Nous étions deux enfants baignés par la lumière divine de Lug,nos mains carressant l'or des blés.Sous nos doigts s'en vont choir les fragiles pétales de coquelicots et à chacun de nos rires, éclate dans le ciel une nuée d'oiseaux noirs.
Derrière les mirages ardents de ce soleil d'été,la silhouette miroitante de mon père, au loin.Ses doigts puissants frottant nos petites têtes,nous allègeons son labeur.Je me souviens encore des volutes d'avoine et des graines déposées par le vent dans les boucles de nos cheveux .
Toi et moi,inconscients,heureux,et l'orage naissant.Des miettes de galettes collées à nos lèvres nacrées,nous détallons dès lors que rosissent les nimbes,poussés par le grondement du tonnerre.Nous voici, petits corps frêles fouettés par la pluie,nos bouches ouvertes sous l'averse.
Ces jours passés à nous ébrouer dans la rivière,les genoux écorchés par nos excursions et nos jeux dans la forêt.J'entend ton appel dans la nuit pour s'en aller ,en secret ,gambader autour des pierres sacrées,émerveillés par l'abside blanche et bienveillante d'un quartier de lune.
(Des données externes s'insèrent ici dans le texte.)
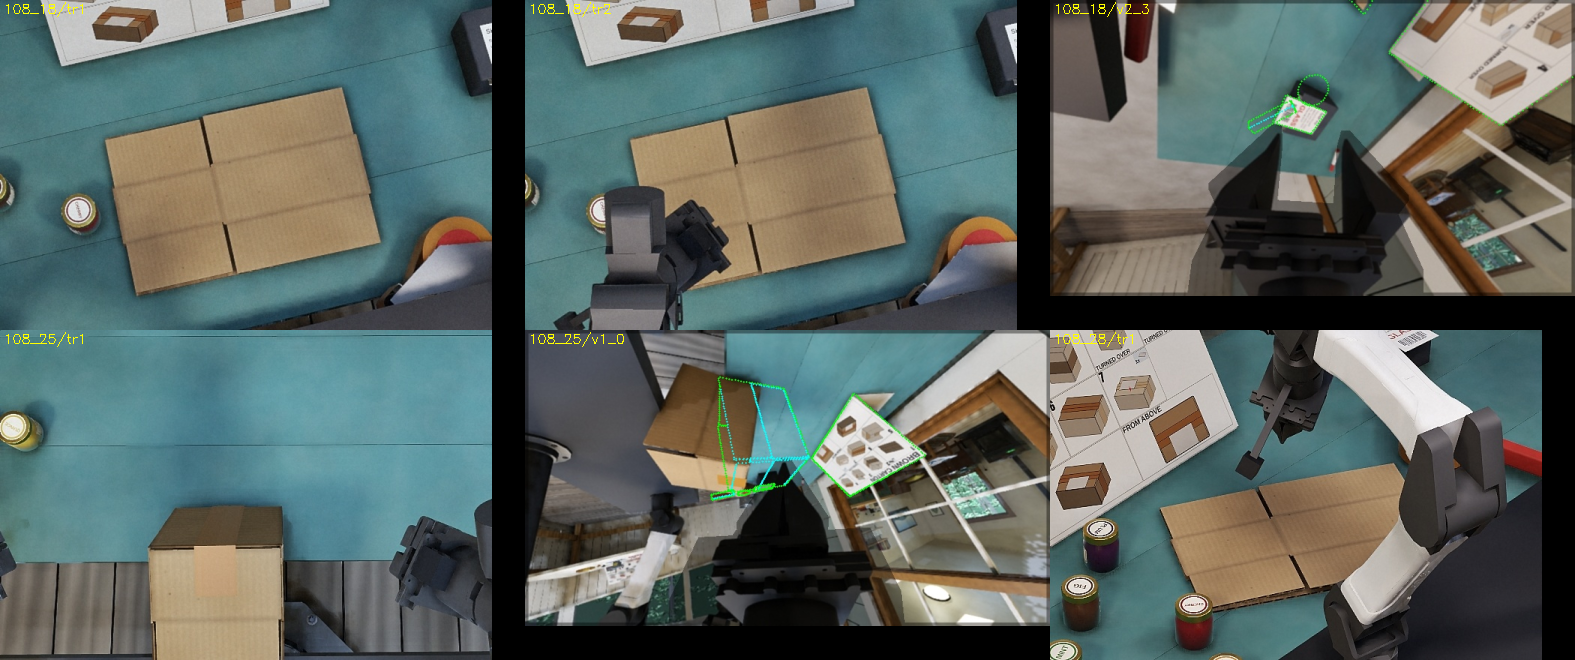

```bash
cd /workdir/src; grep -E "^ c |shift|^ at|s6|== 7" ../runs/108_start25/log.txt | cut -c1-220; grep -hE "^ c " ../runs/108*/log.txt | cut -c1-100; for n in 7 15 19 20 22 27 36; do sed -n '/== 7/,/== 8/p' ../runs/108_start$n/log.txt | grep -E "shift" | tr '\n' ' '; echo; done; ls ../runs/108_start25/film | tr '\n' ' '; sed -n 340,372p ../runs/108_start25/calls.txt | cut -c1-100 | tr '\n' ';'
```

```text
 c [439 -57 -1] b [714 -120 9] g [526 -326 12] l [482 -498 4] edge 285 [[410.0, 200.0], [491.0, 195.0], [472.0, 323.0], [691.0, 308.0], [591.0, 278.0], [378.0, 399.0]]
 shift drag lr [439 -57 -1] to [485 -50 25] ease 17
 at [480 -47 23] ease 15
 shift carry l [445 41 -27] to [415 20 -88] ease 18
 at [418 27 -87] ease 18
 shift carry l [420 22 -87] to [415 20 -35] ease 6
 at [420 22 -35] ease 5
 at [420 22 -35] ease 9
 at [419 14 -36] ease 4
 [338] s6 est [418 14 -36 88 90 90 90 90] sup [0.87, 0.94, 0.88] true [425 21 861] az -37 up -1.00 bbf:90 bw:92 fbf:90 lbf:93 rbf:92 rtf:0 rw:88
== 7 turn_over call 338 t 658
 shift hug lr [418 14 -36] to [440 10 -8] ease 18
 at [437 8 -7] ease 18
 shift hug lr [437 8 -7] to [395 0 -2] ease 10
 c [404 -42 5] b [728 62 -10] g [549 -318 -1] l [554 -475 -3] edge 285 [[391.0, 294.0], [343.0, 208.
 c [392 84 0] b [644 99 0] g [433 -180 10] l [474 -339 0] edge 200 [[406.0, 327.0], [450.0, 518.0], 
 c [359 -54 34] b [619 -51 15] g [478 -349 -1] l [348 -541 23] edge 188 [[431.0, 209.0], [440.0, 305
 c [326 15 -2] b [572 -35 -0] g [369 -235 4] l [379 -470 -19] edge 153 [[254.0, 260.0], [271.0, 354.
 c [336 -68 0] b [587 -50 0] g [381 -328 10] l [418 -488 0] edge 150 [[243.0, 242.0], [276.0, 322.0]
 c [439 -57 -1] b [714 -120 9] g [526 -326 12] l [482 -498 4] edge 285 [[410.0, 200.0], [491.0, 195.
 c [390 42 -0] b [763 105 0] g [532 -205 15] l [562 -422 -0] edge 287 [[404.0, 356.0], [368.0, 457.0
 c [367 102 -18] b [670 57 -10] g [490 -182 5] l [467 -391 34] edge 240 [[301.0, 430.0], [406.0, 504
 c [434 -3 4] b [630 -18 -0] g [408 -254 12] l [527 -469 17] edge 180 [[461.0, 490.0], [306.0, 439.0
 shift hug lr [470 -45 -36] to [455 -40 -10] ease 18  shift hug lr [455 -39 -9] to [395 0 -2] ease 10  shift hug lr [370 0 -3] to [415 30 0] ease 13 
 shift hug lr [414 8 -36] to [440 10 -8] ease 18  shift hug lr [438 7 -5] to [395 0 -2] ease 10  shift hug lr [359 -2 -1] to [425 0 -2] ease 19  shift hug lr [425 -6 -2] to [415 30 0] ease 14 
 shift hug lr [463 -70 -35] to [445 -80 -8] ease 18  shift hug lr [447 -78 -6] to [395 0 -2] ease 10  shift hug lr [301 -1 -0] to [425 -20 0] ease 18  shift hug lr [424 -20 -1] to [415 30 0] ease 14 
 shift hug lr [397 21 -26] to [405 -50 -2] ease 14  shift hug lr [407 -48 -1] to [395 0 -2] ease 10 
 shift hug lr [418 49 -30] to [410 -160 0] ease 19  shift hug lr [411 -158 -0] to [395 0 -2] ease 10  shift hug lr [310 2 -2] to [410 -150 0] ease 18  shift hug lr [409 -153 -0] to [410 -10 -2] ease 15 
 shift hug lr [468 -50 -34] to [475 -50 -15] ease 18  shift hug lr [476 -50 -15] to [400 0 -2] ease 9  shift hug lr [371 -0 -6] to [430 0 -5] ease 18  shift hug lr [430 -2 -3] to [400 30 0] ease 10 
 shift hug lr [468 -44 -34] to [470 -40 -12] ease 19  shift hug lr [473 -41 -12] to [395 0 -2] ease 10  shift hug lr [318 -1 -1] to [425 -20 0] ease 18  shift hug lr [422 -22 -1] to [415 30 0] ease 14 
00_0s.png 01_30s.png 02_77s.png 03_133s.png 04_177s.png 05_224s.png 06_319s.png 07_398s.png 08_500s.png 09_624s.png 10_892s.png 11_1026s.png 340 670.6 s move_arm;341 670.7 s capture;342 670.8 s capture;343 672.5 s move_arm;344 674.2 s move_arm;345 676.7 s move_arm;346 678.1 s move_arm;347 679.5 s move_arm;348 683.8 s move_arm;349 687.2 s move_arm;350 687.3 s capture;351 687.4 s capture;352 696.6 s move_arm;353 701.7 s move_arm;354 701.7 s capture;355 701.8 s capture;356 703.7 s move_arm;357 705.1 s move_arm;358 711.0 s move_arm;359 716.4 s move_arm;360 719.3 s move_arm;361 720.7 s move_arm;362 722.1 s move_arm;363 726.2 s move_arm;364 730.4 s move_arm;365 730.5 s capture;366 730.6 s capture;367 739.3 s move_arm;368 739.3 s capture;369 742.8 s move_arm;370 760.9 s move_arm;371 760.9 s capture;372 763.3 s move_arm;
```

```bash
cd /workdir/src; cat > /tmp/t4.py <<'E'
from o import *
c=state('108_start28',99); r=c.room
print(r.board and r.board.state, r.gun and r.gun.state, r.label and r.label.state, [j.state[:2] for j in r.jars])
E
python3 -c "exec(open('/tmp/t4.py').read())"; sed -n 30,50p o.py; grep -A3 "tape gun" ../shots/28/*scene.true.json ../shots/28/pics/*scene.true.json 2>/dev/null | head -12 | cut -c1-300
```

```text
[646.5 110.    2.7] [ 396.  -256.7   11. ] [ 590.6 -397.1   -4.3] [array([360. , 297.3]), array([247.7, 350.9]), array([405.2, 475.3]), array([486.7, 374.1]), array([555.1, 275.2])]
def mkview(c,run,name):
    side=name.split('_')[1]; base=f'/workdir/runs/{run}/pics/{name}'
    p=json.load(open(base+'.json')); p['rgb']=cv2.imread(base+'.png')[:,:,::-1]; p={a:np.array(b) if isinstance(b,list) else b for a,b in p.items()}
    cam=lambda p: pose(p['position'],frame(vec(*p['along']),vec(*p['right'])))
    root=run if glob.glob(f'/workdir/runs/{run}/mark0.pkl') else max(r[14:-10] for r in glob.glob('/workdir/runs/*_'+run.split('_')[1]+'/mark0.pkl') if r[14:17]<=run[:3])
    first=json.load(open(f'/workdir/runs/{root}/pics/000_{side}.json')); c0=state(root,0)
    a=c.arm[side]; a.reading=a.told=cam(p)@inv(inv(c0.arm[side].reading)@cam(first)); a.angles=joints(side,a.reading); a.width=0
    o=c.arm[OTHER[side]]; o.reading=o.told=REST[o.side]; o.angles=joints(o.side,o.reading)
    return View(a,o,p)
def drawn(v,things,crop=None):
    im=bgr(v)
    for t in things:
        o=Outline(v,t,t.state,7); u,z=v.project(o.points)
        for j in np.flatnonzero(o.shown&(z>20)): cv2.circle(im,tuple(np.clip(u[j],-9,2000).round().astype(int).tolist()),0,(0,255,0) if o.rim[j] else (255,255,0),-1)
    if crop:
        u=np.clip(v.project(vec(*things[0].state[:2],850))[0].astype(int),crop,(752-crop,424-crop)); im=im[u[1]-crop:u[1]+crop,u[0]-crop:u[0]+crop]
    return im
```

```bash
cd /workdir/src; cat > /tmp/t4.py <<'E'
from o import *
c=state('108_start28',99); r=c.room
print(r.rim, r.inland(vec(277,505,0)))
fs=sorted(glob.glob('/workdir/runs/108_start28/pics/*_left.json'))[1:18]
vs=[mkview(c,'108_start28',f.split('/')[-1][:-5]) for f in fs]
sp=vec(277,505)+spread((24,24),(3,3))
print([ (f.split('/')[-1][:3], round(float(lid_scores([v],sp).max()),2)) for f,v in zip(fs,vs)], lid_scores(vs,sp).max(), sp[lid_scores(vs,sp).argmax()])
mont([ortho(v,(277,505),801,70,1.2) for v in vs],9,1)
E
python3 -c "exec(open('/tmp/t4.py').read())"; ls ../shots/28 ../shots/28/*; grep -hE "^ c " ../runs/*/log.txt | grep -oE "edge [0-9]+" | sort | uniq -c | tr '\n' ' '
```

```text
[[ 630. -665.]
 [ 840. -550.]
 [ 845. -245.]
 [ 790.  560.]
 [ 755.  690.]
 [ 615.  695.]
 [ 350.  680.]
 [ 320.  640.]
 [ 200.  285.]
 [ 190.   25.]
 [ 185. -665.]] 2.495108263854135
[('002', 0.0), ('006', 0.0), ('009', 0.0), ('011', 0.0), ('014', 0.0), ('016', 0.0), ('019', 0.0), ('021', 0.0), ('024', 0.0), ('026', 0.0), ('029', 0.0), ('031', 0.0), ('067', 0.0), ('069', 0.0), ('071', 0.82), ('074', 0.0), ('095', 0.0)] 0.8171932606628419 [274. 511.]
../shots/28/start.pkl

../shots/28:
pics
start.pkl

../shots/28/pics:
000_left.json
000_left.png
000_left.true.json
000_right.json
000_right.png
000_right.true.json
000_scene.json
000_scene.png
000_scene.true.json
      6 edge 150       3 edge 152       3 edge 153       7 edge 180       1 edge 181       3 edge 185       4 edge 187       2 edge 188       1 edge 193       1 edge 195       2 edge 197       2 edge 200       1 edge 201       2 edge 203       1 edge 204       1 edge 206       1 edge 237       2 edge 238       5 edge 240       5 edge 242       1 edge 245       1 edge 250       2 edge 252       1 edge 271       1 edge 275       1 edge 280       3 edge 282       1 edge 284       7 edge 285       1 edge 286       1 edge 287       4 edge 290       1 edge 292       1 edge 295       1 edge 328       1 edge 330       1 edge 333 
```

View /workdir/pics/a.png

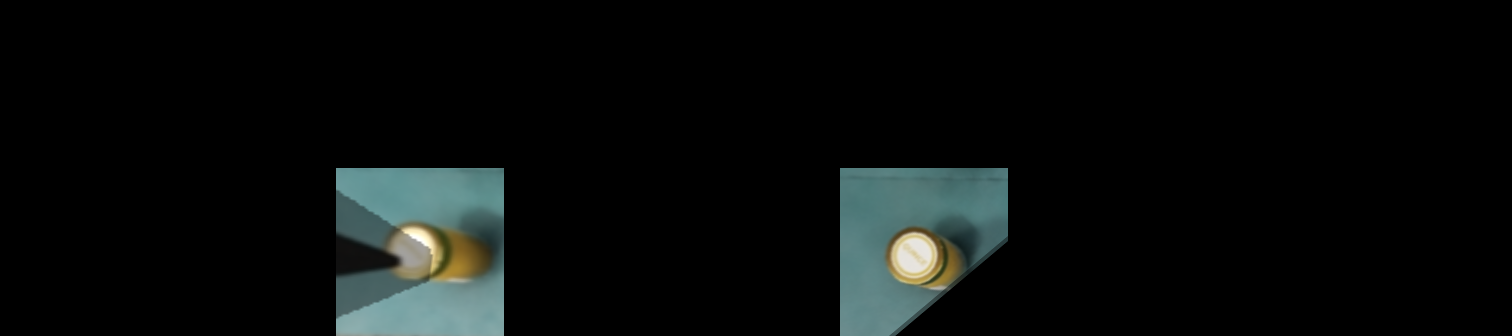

Nous grandissons sous la protection d'Ogma.Samain approche.Je vois,épinglée sur ton vêtement ,ma fibule favorite.Il y avait cette hermine blanche que je trouvais si belle.Je t'avais déposé ce bijou dans le creux de la main en remerciement de sa capture.A jamais imprégné en mon âme,ton regard,deux perles noires emplies d'un amour éthéré.L'envie coupable d'un baiser nous étreint.
L'innocence perdue sous les premières caresses.Les grillons chantent doucement nos confidences.J'effleure ce torque autour de ton cou.Nous aimons nous allonger là, au pied d'un chêne,abrités par ses frondaisons, gardiennes de nos délices amoureux.J'invoque Cernunnos.Puisse t-il me rendre féconde.
Je t'appartiens enfin et en mon sein croît cette petite vie tant espérée.Aurore bénie que celle qui m'offre le spectacle de vos sublimes visages ,la félicité de cette présence dans ma couche.Folie d'une guerre immonde qui m'arrache brusquement ce bonheur ineffable.Un soir,sous les brumes rampantes,un fils a perdu son père à jamais, lors d'une ultime bataille.
Ecoutes-tu mes pleurs, par delà l'Autre-Monde?Je murmure inlassablement ton nom,j'invoque les Dieux.Je ne fais que survivre en affûtant la lame de ton épée.Nôtre enfant sera bientôt un homme et,sauvage, superbe,il la brandira! Mais je chevaucherai au devant de lui car j'attend de pouvoir ,à mon tour,entendre ton cri ô Morrigan et retrouver cet amour perdu dans le Tir Na Mbeo !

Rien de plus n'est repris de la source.